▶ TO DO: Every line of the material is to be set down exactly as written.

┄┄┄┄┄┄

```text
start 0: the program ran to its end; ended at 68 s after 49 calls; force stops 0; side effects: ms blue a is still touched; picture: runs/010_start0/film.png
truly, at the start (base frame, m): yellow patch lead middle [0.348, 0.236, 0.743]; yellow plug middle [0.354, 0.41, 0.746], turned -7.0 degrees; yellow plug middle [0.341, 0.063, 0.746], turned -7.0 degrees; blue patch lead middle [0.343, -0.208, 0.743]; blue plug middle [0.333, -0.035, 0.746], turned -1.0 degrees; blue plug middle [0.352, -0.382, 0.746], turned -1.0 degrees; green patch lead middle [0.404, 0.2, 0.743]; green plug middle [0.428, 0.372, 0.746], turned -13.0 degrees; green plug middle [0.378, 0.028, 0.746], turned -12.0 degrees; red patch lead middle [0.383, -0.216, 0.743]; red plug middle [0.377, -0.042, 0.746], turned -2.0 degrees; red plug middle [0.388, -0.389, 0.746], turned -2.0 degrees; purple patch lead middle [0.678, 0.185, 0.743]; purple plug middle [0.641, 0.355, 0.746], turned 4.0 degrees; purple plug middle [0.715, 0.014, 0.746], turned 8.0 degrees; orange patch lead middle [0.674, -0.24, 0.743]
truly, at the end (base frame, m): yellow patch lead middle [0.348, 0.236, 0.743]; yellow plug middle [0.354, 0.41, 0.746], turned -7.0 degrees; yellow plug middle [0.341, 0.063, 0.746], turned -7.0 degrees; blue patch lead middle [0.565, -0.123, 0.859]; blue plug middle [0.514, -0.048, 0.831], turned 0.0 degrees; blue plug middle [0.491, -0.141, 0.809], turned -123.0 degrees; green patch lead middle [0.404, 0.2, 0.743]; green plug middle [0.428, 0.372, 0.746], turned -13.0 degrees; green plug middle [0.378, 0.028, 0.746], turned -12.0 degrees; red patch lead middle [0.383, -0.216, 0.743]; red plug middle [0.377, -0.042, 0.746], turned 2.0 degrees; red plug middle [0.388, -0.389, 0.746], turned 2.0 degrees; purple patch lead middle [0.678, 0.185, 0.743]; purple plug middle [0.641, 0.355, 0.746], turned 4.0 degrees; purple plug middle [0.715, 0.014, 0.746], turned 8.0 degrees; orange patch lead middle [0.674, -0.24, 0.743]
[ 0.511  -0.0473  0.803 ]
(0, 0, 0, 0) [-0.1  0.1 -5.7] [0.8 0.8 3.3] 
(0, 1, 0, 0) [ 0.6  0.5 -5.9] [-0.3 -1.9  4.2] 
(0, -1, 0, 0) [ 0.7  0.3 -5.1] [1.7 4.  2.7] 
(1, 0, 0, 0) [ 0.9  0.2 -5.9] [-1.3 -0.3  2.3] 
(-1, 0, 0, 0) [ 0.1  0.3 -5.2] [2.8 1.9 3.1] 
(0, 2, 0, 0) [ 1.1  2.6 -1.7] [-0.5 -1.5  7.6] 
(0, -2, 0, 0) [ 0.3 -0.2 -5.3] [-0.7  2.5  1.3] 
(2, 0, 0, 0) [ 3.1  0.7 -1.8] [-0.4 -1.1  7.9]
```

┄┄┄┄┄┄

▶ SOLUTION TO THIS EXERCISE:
```text
start 0: the program ran to its end; ended at 68 s after 49 calls; force stops 0; side effects: ms blue a is still touched; picture: runs/010_start0/film.png
truly, at the start (base frame, m): yellow patch lead middle [0.348, 0.236, 0.743]; yellow plug middle [0.354, 0.41, 0.746], turned -7.0 degrees; yellow plug middle [0.341, 0.063, 0.746], turned -7.0 degrees; blue patch lead middle [0.343, -0.208, 0.743]; blue plug middle [0.333, -0.035, 0.746], turned -1.0 degrees; blue plug middle [0.352, -0.382, 0.746], turned -1.0 degrees; green patch lead middle [0.404, 0.2, 0.743]; green plug middle [0.428, 0.372, 0.746], turned -13.0 degrees; green plug middle [0.378, 0.028, 0.746], turned -12.0 degrees; red patch lead middle [0.383, -0.216, 0.743]; red plug middle [0.377, -0.042, 0.746], turned -2.0 degrees; red plug middle [0.388, -0.389, 0.746], turned -2.0 degrees; purple patch lead middle [0.678, 0.185, 0.743]; purple plug middle [0.641, 0.355, 0.746], turned 4.0 degrees; purple plug middle [0.715, 0.014, 0.746], turned 8.0 degrees; orange patch lead middle [0.674, -0.24, 0.743]
truly, at the end (base frame, m): yellow patch lead middle [0.348, 0.236, 0.743]; yellow plug middle [0.354, 0.41, 0.746], turned -7.0 degrees; yellow plug middle [0.341, 0.063, 0.746], turned -7.0 degrees; blue patch lead middle [0.565, -0.123, 0.859]; blue plug middle [0.514, -0.048, 0.831], turned 0.0 degrees; blue plug middle [0.491, -0.141, 0.809], turned -123.0 degrees; green patch lead middle [0.404, 0.2, 0.743]; green plug middle [0.428, 0.372, 0.746], turned -13.0 degrees; green plug middle [0.378, 0.028, 0.746], turned -12.0 degrees; red patch lead middle [0.383, -0.216, 0.743]; red plug middle [0.377, -0.042, 0.746], turned 2.0 degrees; red plug middle [0.388, -0.389, 0.746], turned 2.0 degrees; purple patch lead middle [0.678, 0.185, 0.743]; purple plug middle [0.641, 0.355, 0.746], turned 4.0 degrees; purple plug middle [0.715, 0.014, 0.746], turned 8.0 degrees; orange patch lead middle [0.674, -0.24, 0.743]
[ 0.511  -0.0473  0.803 ]
(0, 0, 0, 0) [-0.1  0.1 -5.7] [0.8 0.8 3.3] 
(0, 1, 0, 0) [ 0.6  0.5 -5.9] [-0.3 -1.9  4.2] 
(0, -1, 0, 0) [ 0.7  0.3 -5.1] [1.7 4.  2.7] 
(1, 0, 0, 0) [ 0.9  0.2 -5.9] [-1.3 -0.3  2.3] 
(-1, 0, 0, 0) [ 0.1  0.3 -5.2] [2.8 1.9 3.1] 
(0, 2, 0, 0) [ 1.1  2.6 -1.7] [-0.5 -1.5  7.6] 
(0, -2, 0, 0) [ 0.3 -0.2 -5.3] [-0.7  2.5  1.3] 
(2, 0, 0, 0) [ 3.1  0.7 -1.8] [-0.4 -1.1  7.9]
```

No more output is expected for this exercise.